Much of it is used to buy issue ads, which do not ask people to vote for a certain candidate but advocate a certain position. These ads, paid for with largely untraceable money, account for a significant percentage of campaign advertising. This bothers clean-government advocates such as Jay Heck, executive director of Common Cause in Wisconsin.

Under a law passed last year, Wisconsin candidates now can coordinate ad buys with outside groups, which Heck called a big problem.

"That eviscerated Wisconsin's campaign finance laws, including meaningful disclosure," he said. "It means Wisconsin is the darkest of all the states in the country now, in terms of the money that citizens will be able to track."

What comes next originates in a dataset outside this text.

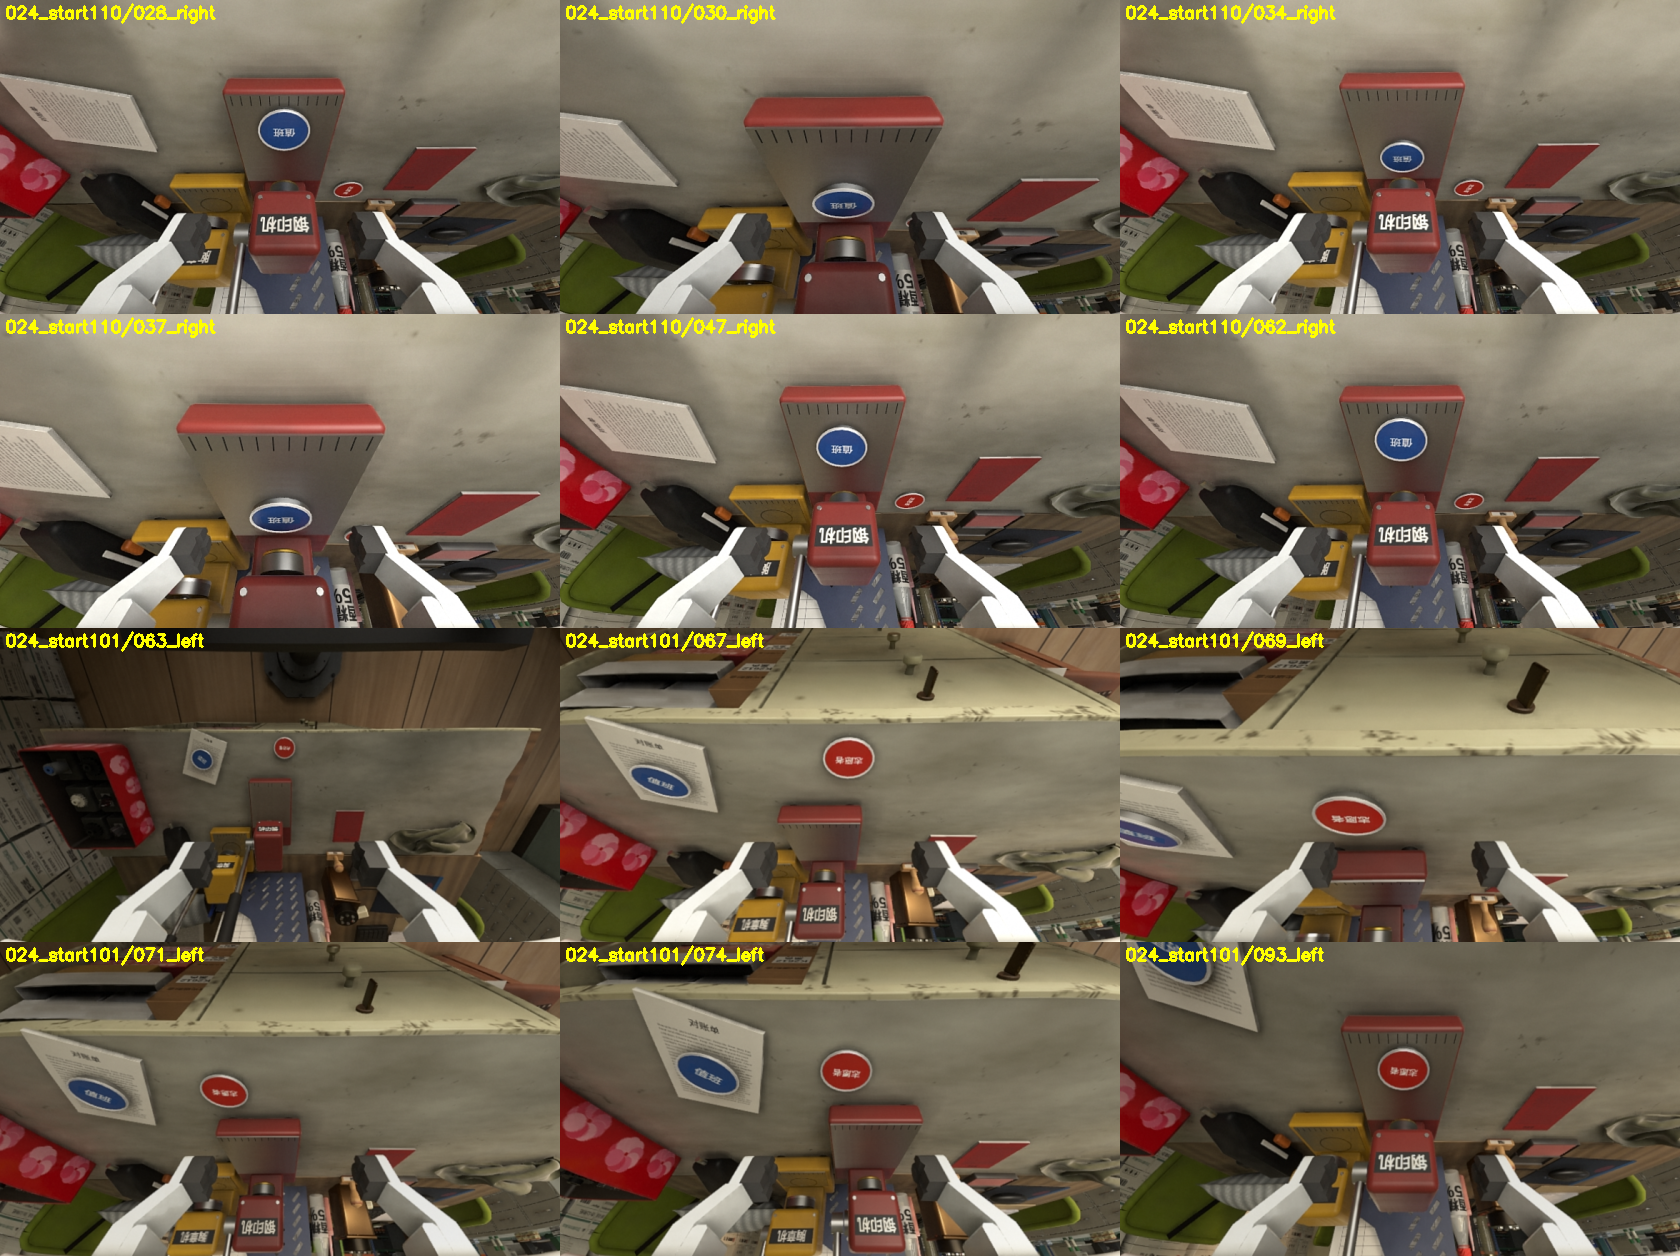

The new law allows wealthy individuals or corporations to make anonymous or disguised political contributions through these dark-money groups. Heck said that means the public never will know who is influencing the decisions of public officials who were elected with dark money.

Wisconsin also distinguishes between political ads, which ask the viewer or listener to vote for a certain candidate, and issue ads, which advocate a position but don't directly ask for a vote for a certain candidate. Heck said this compounds the problem, allowing candidates to work with the people or organizations paying for the issue ads.

"In Wisconsin now, phony issue ads are exempted from any disclosure and anything goes," he said. "We are the Wild West of American politics, and there is no state in the country other than Florida that allows this kind of coordination."

According to Heck, this trend of coordination between candidates and organizations that pay for issue ads is a huge step backward.

"We used to be a state that had partial public financing. We had disclosure. We had both political parties and candidates of both parties willing to try to at least let people know where the money was coming from," Heck said, "and we've gone in exactly the opposite direction."